What caused these reactors to start?

The Fission Process

Nuclear fission.

Fission is the splitting of an atomic nucleus. The easiest nuclei to split are very heavy nuclei like Uranium 235 (²³⁵U) and Plutonium 239 (²³⁹Pu) which if they absorb a small sub-atomic particle like a neutron can split into two fission fragments (or fission products) and produce 2 or 3 neutrons.

The ejected neutrons can in turn be absorbed by other U nuclei to produce even more fission events (a chain reaction). This self sustaining reaction can be controlled as is done in a man made nuclear fission reactor where control rods (made of neutron absorbing materials such as the metal cadmium) are inserted into reactors. If a runaway reaction does take place a nuclear explosion can occur – but this did not take place at Oklo where the reactions were also self regulated.

Uranium Isotopes Today

The Ranger uranuim mine in the Kakadu National Park, Australia

Uranium exists in nature in the form of two isotopes: ²³⁵U and ²³⁸U. Both isotopes are radioactive but have such long half lives that about half of the Uranium that was incorporated into the original earth (and also the rest of the solar system) 4500 million years ago still exists today. For every 100,000 atoms of U only 720 are ²³⁵U atoms. Since ²³⁵U is the isotope of U that is easiest to fission most man made reactors require ‘enriched U’ – U in which the relative amount of ²³⁵U is increased to about 3000 atoms per 100,000 atoms (i.e. 3%).

Uranium Isotopes 2000 million years ago

Stromatolites, like these from Shark Bay in Western Australia, have been around for 3500 million years.

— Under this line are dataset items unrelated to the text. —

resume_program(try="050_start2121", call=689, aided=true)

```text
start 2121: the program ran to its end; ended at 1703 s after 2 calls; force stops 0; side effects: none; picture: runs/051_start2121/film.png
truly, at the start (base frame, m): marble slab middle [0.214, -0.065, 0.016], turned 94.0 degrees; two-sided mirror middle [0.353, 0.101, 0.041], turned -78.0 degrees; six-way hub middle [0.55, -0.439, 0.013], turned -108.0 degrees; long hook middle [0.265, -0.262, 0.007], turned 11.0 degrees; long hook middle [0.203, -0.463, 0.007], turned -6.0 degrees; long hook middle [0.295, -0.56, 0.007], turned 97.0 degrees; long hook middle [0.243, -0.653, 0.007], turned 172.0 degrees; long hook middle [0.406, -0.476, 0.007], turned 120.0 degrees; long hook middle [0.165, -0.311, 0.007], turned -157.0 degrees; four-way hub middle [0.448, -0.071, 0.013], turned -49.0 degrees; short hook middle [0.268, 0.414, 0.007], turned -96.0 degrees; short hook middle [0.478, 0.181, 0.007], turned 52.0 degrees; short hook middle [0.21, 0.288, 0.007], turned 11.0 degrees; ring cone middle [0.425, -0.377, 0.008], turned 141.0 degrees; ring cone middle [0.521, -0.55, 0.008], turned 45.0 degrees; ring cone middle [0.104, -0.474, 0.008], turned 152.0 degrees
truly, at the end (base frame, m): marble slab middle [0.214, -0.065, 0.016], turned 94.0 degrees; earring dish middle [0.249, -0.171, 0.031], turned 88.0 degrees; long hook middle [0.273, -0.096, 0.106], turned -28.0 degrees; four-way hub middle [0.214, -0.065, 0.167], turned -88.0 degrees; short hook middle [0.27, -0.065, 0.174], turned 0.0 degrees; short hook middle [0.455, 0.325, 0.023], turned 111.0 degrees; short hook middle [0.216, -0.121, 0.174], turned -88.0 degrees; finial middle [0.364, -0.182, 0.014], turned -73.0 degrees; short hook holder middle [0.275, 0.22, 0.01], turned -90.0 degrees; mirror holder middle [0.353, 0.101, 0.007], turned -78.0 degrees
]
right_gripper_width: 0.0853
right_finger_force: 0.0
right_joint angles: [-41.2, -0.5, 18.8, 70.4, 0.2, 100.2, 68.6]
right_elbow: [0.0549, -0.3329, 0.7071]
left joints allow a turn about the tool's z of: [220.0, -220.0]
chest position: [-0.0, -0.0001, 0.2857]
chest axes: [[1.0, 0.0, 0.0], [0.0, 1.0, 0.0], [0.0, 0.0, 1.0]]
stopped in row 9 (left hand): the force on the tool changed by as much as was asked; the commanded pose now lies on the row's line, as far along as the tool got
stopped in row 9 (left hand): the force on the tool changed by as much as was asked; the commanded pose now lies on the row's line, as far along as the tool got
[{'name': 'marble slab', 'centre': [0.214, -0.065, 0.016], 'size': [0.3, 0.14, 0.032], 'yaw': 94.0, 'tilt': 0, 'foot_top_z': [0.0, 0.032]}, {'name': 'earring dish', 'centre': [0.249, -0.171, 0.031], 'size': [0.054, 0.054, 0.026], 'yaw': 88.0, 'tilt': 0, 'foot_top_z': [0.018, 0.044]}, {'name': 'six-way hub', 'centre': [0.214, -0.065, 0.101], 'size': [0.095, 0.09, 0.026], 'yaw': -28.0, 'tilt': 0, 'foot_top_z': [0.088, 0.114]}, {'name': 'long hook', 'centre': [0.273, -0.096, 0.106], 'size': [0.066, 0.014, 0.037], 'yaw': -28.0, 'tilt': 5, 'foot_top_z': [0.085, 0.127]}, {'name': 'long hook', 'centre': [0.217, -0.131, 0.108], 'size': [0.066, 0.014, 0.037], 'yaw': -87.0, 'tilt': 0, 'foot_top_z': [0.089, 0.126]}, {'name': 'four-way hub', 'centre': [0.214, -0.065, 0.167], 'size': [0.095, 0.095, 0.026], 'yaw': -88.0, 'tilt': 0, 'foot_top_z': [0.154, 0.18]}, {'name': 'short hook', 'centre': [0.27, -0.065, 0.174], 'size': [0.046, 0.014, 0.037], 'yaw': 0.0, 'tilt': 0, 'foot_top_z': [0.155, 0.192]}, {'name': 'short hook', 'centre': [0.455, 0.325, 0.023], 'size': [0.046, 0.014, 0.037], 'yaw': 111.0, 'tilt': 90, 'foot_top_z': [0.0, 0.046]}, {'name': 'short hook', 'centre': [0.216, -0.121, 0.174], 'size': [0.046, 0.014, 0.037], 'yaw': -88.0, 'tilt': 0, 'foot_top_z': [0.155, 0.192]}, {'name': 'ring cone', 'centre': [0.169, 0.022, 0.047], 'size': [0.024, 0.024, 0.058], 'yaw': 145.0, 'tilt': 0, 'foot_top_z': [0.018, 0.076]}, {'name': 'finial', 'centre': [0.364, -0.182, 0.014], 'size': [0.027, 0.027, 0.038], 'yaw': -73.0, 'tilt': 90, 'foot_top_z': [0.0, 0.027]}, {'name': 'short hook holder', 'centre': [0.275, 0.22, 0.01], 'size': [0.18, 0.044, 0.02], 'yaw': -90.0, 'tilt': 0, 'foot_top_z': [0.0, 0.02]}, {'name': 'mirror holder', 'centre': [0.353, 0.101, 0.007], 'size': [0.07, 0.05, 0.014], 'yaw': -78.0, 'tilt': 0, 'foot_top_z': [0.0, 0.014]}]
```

At Oklo, as on the rest of the earth and solar system, 2000 million years ago the relative abundance of U-235 was 3000 atoms per 100,000 atoms.

This is one of the major reasons why nuclear fission started.

Natural fission reactors cannot form today because there is insufficient ²³⁵U in natural U. There are also several other important factors which must be satisfied before natural fission reactions will commence.

Natural reactor requirements

The requirements for a natural reactor.

Besides a natural enrichment of ²³⁵U compared to ²³⁸U, a natural reactor requires 4 other important parameters to be satisfied:

• A high overall concentration of U.
• A low concentration of neutron absorbers.
• A high concentration of a moderator.
• A minimum or critical size to sustain the fission reactions.

Reactor Zone 15

Zone 15 with evidence for a fossil reactor.

Of the seventeen known fossil reactors, 9 have been completely mined out. Reactor zone 15 is the only reactor which is accessible underground through a tunnel bored into the existing mine pit. The remains of fossil reactor 15 are clearly visible as the light grey/yellow coloured rock which is mostly Uranium oxide. The light coloured streaks in the rocks above the reactor is quartz which has been crystalized from the (hot) underground waters circulating around during and after the reactor”s operating lifetime.

The fission products

Fission product isotopes produced by the fission of three different heavy nuclei.

The mass numbers of the fission products is typically in the range from 85 to 150 atomic mass units. This graph shows the % amount of a limited range of fission product isotopes produced by the fission of three different heavy nuclei. Each type of fissioning nucleus produces a slightly different fission yield. By comparing the Absolute Cumulative fission yields measured at Oklo with those measured in modern nuclear reactors it has been possible to show that Oklo was fissioning both ²³⁸U and ²³⁹Pu as well as ²³⁵U . Since there is was no ²³⁹Pu present on the earth when it was formed the Oklo Reactors must have ‘bred’ the ²³⁹Pu itself.

Natural Breeder Reactors

The production of ²³⁹Pu and ²³⁸U from local ²³⁸U at Oklo.

This diagram shows how it was possible for the Oklo Reactors to breed ²³⁹Pu and ²³⁸U from local ²³⁸U.

Inititally the fission and resulting neutrons come from the fission of ²³⁵U. However, the presence of very high abundance of ²³⁸U absorbs some of the neutrons to become ²³⁹U. This in turn decays by beta decay to Neptunium 239 and the ²³⁹Pu. The Resulting Pu 239 then fissions but there is another twist to the story. The natural reactors operated for so long that the ²³⁹Pu had sufficient time to decay by alpha decay to ²³⁵U. Thus the natural reactors were true ‘Breeder’ reactors, fissioning in some cases more ²³⁵U than originally existed in the reactors.